The temporary income bank top-up will increase the amount pensioners can earn in 2022–23 from $7,800 to $11,800, before their pension is reduced.  This will assist pensioners who want to work, or work more hours, to do so to a greater extent before their benefits are impacted.

Lift to the Commonwealth Seniors Health Card income threshold

The income threshold for the Commonwealth Seniors Health Card will be increased  from $61,284 to $90,000 for singles and from $98,054 to $144,000 (combined) for couples.

The budget also freezes social security deeming rates at their current levels for a further two years until 30 June 2024.

Where returns generated from investments held exceed these deeming rates, this measure will assist older Australians who rely on income from deemed financial investments, as well as the pension, to deal with the rising cost of living.

Package of reforms for the aged care system

The government will spend $2.5 billion over four years from 2022-23 to reform the aged care system, with a number of spending measures to improve the quality of care provided to recipients.

From 1 July 2023, all aged care homes will be required to have a registered nurse on-site 24 hours a day, 7 days a week. The number of care minutes residents receive will also be mandated, starting with 200 minutes of care from 1 October 2023.

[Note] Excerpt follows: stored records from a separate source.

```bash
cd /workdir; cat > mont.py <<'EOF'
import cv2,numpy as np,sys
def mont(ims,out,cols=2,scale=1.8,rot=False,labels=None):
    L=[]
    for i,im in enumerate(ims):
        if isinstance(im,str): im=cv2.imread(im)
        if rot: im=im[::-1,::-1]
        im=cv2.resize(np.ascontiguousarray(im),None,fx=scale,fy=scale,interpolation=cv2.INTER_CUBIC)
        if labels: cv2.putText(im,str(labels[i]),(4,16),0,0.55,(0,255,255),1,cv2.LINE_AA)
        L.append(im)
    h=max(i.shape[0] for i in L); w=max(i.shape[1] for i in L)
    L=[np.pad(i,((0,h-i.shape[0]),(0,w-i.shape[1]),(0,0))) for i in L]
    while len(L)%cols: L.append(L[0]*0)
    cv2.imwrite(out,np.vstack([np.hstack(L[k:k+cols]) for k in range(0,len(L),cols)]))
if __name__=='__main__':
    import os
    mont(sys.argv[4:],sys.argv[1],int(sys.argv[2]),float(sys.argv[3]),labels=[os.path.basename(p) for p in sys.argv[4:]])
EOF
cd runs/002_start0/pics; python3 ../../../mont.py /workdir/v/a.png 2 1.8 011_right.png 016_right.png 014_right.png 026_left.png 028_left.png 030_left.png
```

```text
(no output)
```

A new national registration scheme for personal care workers will help strengthen and professionalise the aged care workforce, incorporating a code of conduct, ongoing training and English proficiency. 

In respect of the Home Care Packages Program, administration and management fees will be capped, and exit fees will be abolished.  This measure, in addition to additional governance measures for home care package providers, should help protect older Australians from poor service and financial harm from sub-standard providers.